As for Mathilda, I met her in graduate school. She was an undergrad, a new Christian, and already regretting her lower back tattoo. She got it in her pre-Christian days ’cause she wanted a tattoo she could show off. She quickly discovered they’re called “tramp stamps,” and attract creepy guys. At the time, she told me she really wanted to get it removed. Last month, she told me she never did get it removed. Too expensive, and if your skin is pale enough (and hers is) it’s gonna look like you had a tattoo removed. Fortunately the man she met and married in the interval, isn’t one of those creepy guys.

What I tend to encounter are kids who turn 18 years old and immediately gotta go get inked. It’s their way of declaring, “I’m an adult now!”

Now yeah, some of ’em have wanted a tattoo for a really long time. Put in quite a lot of thought into what they wanted. Made sure it was clever, appropriate, meaningful, thoughtful. Made sure it was spelled correctly.

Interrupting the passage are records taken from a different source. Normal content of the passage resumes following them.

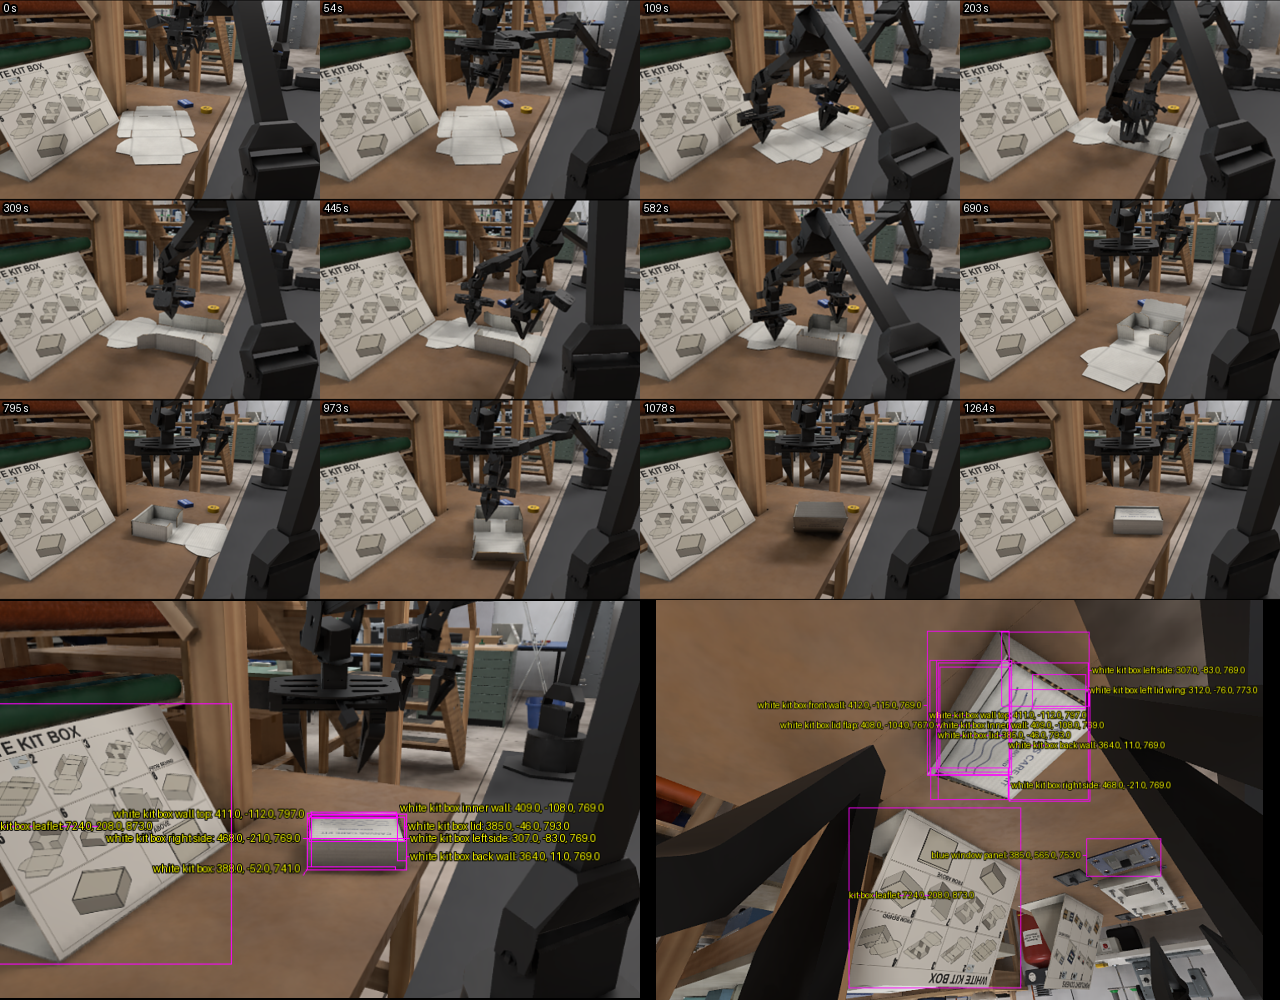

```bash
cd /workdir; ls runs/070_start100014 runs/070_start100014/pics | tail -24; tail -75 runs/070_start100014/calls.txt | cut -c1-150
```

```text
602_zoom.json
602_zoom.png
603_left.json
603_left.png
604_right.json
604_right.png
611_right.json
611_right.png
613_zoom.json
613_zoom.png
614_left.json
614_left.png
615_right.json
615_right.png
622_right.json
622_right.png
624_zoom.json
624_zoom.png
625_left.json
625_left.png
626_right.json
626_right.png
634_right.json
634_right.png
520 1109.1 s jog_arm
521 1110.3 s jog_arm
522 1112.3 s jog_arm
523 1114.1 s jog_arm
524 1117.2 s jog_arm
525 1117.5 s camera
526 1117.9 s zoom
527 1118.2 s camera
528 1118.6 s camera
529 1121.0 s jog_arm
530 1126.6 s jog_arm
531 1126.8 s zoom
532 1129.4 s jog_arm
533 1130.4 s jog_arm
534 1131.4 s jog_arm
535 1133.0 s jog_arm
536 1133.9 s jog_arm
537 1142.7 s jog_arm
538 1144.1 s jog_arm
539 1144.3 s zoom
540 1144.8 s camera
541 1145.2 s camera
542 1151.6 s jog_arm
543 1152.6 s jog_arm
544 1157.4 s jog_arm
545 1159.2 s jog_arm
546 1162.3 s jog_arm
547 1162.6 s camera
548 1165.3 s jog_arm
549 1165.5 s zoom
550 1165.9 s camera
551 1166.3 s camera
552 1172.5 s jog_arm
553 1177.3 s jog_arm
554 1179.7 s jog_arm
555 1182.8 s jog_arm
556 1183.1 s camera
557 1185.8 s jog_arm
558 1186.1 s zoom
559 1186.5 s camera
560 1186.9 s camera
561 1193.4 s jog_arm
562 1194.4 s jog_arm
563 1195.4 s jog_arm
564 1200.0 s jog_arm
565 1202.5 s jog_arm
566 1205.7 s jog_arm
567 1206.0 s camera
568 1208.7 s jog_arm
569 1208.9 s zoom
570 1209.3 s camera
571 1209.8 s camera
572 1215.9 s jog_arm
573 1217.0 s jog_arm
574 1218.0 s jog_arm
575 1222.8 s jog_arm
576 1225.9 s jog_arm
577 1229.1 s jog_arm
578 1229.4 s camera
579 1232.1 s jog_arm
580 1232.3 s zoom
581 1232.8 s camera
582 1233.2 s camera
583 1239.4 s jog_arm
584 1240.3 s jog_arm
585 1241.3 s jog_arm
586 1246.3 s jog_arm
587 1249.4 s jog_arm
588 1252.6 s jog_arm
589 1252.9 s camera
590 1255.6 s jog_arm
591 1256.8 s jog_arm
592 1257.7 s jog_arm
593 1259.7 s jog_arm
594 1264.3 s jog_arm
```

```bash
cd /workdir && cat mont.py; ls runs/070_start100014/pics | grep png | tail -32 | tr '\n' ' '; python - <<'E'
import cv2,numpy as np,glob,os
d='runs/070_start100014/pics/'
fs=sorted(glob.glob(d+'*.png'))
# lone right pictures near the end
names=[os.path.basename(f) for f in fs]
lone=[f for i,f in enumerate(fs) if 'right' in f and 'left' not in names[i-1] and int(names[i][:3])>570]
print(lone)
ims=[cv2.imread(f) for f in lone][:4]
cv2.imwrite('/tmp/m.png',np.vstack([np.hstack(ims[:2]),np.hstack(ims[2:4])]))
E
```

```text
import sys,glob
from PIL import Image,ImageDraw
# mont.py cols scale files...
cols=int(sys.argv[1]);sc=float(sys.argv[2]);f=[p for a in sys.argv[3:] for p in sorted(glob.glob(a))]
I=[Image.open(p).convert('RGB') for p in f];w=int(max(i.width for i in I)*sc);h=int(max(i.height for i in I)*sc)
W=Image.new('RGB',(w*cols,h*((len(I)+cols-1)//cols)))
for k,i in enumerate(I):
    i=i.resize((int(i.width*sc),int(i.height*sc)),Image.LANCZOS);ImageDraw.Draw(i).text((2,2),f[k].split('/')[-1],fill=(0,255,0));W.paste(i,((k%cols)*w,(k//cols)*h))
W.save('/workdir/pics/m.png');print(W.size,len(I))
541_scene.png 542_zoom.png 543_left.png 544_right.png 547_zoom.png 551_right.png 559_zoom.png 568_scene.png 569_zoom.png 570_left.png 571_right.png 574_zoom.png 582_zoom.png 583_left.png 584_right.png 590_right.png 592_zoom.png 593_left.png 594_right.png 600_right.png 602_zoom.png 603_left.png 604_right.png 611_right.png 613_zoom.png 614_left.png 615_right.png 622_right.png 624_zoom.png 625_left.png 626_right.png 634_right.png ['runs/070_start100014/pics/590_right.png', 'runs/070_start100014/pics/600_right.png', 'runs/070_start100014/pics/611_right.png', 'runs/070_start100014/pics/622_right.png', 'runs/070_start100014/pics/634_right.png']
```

More often no they didn’t. No thought whatsoever. They decided, “I want a tattoo,” went to the parlor, picked one, and went under the needle. Now they show it off to friends and say, “Isn’t it awesome?” And because I’m nice, I don’t tell them they’re idiots who are totally gonna regret that decision in 10 years.

The most common problem is bad art. Not every tattoo artist is an actual artist. They can’t draw, or can’t draw well. They can’t shade, contour, maintain a sense of three-point perspective (particularly while drawing on a curved surface like a body part), keep things proportional, nor keep things simple when necessary. Their calligraphy is awful.

Or they actually are a good artist, but the person getting the tattoo has no taste, and the artist wasn’t able to talk them out of some really poor choices. “I have this picture; can you put it on my back?” has often gotta make any decent artist cringe. But if “the customer is always right,” they gotta grit their teeth and do the job.

A problem I see less often, thankfully, is bad spelling. You know those people who always text “your” when they mean “you’re”? Somehow they always find the one tattoo artist who doesn’t know the difference either. Or otherwise never puts the apostrophe in the correct place, or has to add it after the fact. I guarantee you the fools who never think these things matter, will once it’s permanently etched on ’em.

At least with foreign languages these mistakes are less noticeable. That is, till you encounter someone who knows that language. People will have some Arabic or Hebrew or Chinese on ’em, and figure it looks fantastic, but they seldom get those words carefully proofread. I once met a lifeguard who had o dósis Théu/“God’s act of giving” tattooed on him in Greek. He thought it meant “God’s gift,” as in “the gift of God is eternal life,” Ro 6.23 and I had to break the news to him: He meant ton hárisma Théu. Should’ve gone to a Greek professor instead of a first-year Greek student.

Well, if you’re gonna get marked with something, scripture is one of the better choices. Assuming it’s in context. And spelled properly. And not in all-caps blackletter.

I’m not saying every tattoo will grow to become a regret. Some never will. The rule of thumb I recommend to people is, “Will this look stupid on me when I’m 70?” When you pick your tattoo, imagine Grandma or Grandpa with a similar tattoo. Bear that in mind. ’Cause barring laser removal, it’s going on your coroner’s report.